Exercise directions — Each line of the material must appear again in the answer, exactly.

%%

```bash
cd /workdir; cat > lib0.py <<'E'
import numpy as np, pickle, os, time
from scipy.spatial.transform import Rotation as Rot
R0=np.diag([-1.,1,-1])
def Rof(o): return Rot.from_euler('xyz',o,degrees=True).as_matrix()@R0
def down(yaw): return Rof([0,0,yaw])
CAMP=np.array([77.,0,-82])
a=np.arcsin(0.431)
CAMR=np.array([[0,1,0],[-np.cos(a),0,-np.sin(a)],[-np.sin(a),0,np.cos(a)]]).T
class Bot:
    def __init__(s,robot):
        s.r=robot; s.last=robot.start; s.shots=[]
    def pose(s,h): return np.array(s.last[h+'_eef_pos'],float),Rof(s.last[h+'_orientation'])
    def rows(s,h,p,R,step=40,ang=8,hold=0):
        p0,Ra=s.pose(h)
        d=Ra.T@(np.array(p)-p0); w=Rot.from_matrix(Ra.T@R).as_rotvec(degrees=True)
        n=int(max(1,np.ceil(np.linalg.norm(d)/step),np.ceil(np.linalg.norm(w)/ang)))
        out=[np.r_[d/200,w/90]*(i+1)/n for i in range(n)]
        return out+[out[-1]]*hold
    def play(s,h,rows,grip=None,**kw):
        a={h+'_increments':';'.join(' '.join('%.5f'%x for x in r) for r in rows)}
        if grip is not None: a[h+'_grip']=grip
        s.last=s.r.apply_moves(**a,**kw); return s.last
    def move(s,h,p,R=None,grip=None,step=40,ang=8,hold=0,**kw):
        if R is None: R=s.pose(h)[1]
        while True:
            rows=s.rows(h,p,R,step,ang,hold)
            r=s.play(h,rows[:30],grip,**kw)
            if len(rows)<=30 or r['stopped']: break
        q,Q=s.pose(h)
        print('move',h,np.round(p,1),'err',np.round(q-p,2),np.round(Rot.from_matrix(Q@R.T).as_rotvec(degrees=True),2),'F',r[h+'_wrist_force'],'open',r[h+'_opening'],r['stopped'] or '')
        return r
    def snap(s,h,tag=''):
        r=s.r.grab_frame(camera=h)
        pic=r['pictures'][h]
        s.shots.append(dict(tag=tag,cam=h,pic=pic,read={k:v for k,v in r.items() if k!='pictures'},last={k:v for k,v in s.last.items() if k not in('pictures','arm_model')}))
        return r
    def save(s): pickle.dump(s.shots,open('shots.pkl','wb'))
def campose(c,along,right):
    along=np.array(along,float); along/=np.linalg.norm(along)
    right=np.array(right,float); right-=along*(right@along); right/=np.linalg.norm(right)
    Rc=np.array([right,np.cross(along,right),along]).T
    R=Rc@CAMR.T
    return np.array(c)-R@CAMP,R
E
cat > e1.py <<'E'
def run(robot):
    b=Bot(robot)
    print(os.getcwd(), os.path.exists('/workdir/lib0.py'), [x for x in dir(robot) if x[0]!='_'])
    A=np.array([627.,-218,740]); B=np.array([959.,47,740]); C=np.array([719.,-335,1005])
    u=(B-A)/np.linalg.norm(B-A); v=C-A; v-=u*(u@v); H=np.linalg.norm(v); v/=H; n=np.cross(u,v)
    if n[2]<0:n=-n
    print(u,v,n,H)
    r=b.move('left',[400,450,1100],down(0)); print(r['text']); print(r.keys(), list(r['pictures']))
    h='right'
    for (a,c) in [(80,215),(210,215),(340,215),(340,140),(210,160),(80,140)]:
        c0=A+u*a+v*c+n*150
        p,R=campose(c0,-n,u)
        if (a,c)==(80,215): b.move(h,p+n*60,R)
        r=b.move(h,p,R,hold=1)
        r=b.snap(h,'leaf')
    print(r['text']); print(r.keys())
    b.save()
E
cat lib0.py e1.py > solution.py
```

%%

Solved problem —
```bash
cd /workdir; cat > lib0.py <<'E'
import numpy as np, pickle, os, time
from scipy.spatial.transform import Rotation as Rot
R0=np.diag([-1.,1,-1])
def Rof(o): return Rot.from_euler('xyz',o,degrees=True).as_matrix()@R0
def down(yaw): return Rof([0,0,yaw])
CAMP=np.array([77.,0,-82])
a=np.arcsin(0.431)
CAMR=np.array([[0,1,0],[-np.cos(a),0,-np.sin(a)],[-np.sin(a),0,np.cos(a)]]).T
class Bot:
    def __init__(s,robot):
        s.r=robot; s.last=robot.start; s.shots=[]
    def pose(s,h): return np.array(s.last[h+'_eef_pos'],float),Rof(s.last[h+'_orientation'])
    def rows(s,h,p,R,step=40,ang=8,hold=0):
        p0,Ra=s.pose(h)
        d=Ra.T@(np.array(p)-p0); w=Rot.from_matrix(Ra.T@R).as_rotvec(degrees=True)
        n=int(max(1,np.ceil(np.linalg.norm(d)/step),np.ceil(np.linalg.norm(w)/ang)))
        out=[np.r_[d/200,w/90]*(i+1)/n for i in range(n)]
        return out+[out[-1]]*hold
    def play(s,h,rows,grip=None,**kw):
        a={h+'_increments':';'.join(' '.join('%.5f'%x for x in r) for r in rows)}
        if grip is not None: a[h+'_grip']=grip
        s.last=s.r.apply_moves(**a,**kw); return s.last
    def move(s,h,p,R=None,grip=None,step=40,ang=8,hold=0,**kw):
        if R is None: R=s.pose(h)[1]
        while True:
            rows=s.rows(h,p,R,step,ang,hold)
            r=s.play(h,rows[:30],grip,**kw)
            if len(rows)<=30 or r['stopped']: break
        q,Q=s.pose(h)
        print('move',h,np.round(p,1),'err',np.round(q-p,2),np.round(Rot.from_matrix(Q@R.T).as_rotvec(degrees=True),2),'F',r[h+'_wrist_force'],'open',r[h+'_opening'],r['stopped'] or '')
        return r
    def snap(s,h,tag=''):
        r=s.r.grab_frame(camera=h)
        pic=r['pictures'][h]
        s.shots.append(dict(tag=tag,cam=h,pic=pic,read={k:v for k,v in r.items() if k!='pictures'},last={k:v for k,v in s.last.items() if k not in('pictures','arm_model')}))
        return r
    def save(s): pickle.dump(s.shots,open('shots.pkl','wb'))
def campose(c,along,right):
    along=np.array(along,float); along/=np.linalg.norm(along)
    right=np.array(right,float); right-=along*(right@along); right/=np.linalg.norm(right)
    Rc=np.array([right,np.cross(along,right),along]).T
    R=Rc@CAMR.T
    return np.array(c)-R@CAMP,R
E
cat > e1.py <<'E'
def run(robot):
    b=Bot(robot)
    print(os.getcwd(), os.path.exists('/workdir/lib0.py'), [x for x in dir(robot) if x[0]!='_'])
    A=np.array([627.,-218,740]); B=np.array([959.,47,740]); C=np.array([719.,-335,1005])
    u=(B-A)/np.linalg.norm(B-A); v=C-A; v-=u*(u@v); H=np.linalg.norm(v); v/=H; n=np.cross(u,v)
    if n[2]<0:n=-n
    print(u,v,n,H)
    r=b.move('left',[400,450,1100],down(0)); print(r['text']); print(r.keys(), list(r['pictures']))
    h='right'
    for (a,c) in [(80,215),(210,215),(340,215),(340,140),(210,160),(80,140)]:
        c0=A+u*a+v*c+n*150
        p,R=campose(c0,-n,u)
        if (a,c)==(80,215): b.move(h,p+n*60,R)
        r=b.move(h,p,R,hold=1)
        r=b.snap(h,'leaf')
    print(r['text']); print(r.keys())
    b.save()
E
cat lib0.py e1.py > solution.py
```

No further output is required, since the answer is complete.